Obesitas is een groter wordend probleem en ook steeds meer kinderen zijn zwaarlijvig. Een studie toont nu aan dat YouTubers en hun posts op sociale media een negatieve invloed kunnen hebben op de eetgewoonten van kinderen.
Wat kinderen zien op sociale media heeft invloed op wat ze eten. Dat is een conclusie die je kan halen uit een studie die werd voorgesteld tijdens het European Congress on Obesity. Voor de studie werden de eetgewoontes van 176 kinderen onderzocht door hen verschillende sociale media posts te laten zien.
Ongezonde snacks
De 176 kinderen die deelnamen aan het onderzoek werden in drie groepen verdeeld, dat schrijft BBC. De verschillende groepen kregen ofwel foto’s te zien van influencers die ongezonde snacks aan het eten waren, ofwel zagen ze foto’s van influencers die iets gezond aten, ofwel kregen ze foto’s te zien die helemaal niks met voeding te maken hadden.
Daarna kregen de kinderen een heleboel snacks voorgeschoteld, zowel gezonde als ongezonde.
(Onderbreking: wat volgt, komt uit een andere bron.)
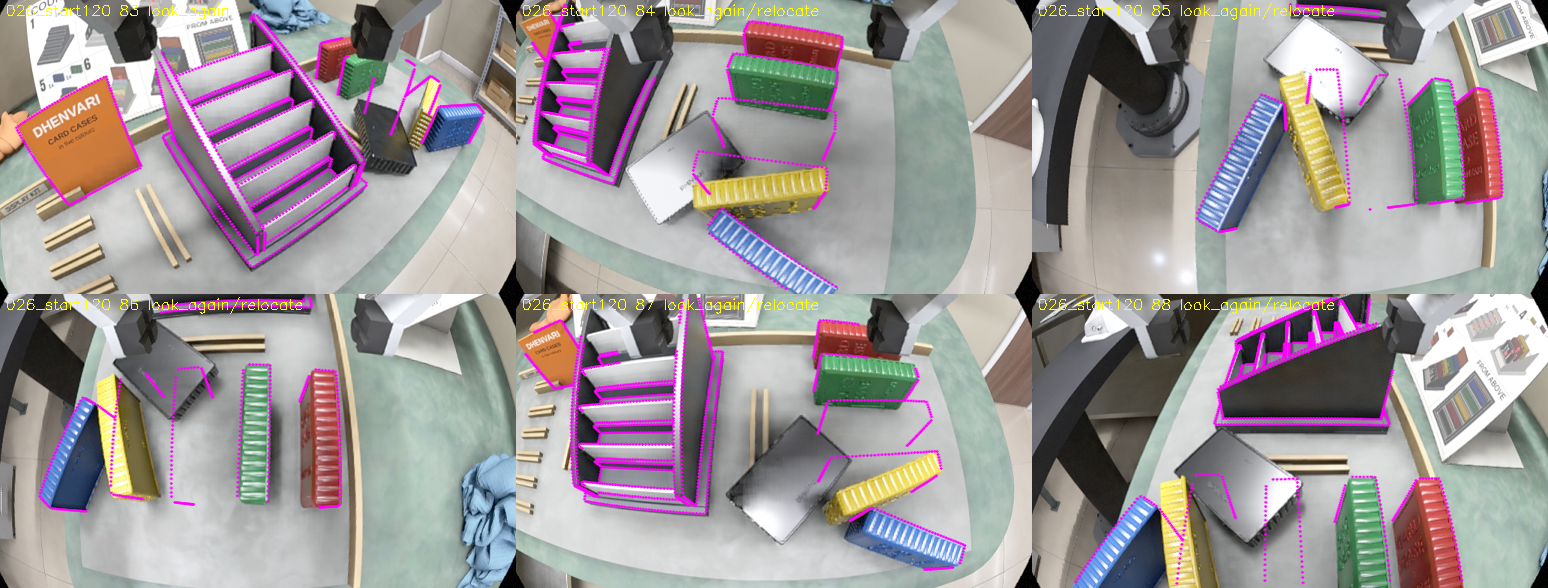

Daaruit konden de onderzoekers besluiten dat kinderen die foto’s van influencers met ongezonde voeding zagen zo’n 26 procent meer calorieën aten dan de andere kinderen.
De onderzoekers gebruiken posts van Zoella, die een kleine 11 miljoen volgers heeft op Instagram en Alfie Deyes die er 4,5 miljoen heeft.
Strengere regels
De onderzoekers riepen tijdens de voorstelling van studie ook op voor strengere regels, want vaak is het verschil tussen reclame en een gewone post niet duidelijk. Volgens Dr. Emma Boyland van de universiteit van Liverpool, die meewerkte aan de studie, zien kinderen vloggers en influencers als gewone mensen, als één van hen en moeten de influencers zich daar van bewust zijn.
Maar ook gewone reclame op tv kan kinderen aansporen om ongezonder te gaan eten. Op tv is het wel duidelijk wat reclame is, maar ook daar moeten er meer regels zijn. “Overheden moeten nadenken over meer maatregels om obesitas bij kinderen tegen te gaan”, zegt prof Russell Viner. “Het geldt niet alleen voor reclame op tv, maar ook voor online platform waar kinderen steeds meer tijd aan spenderen”.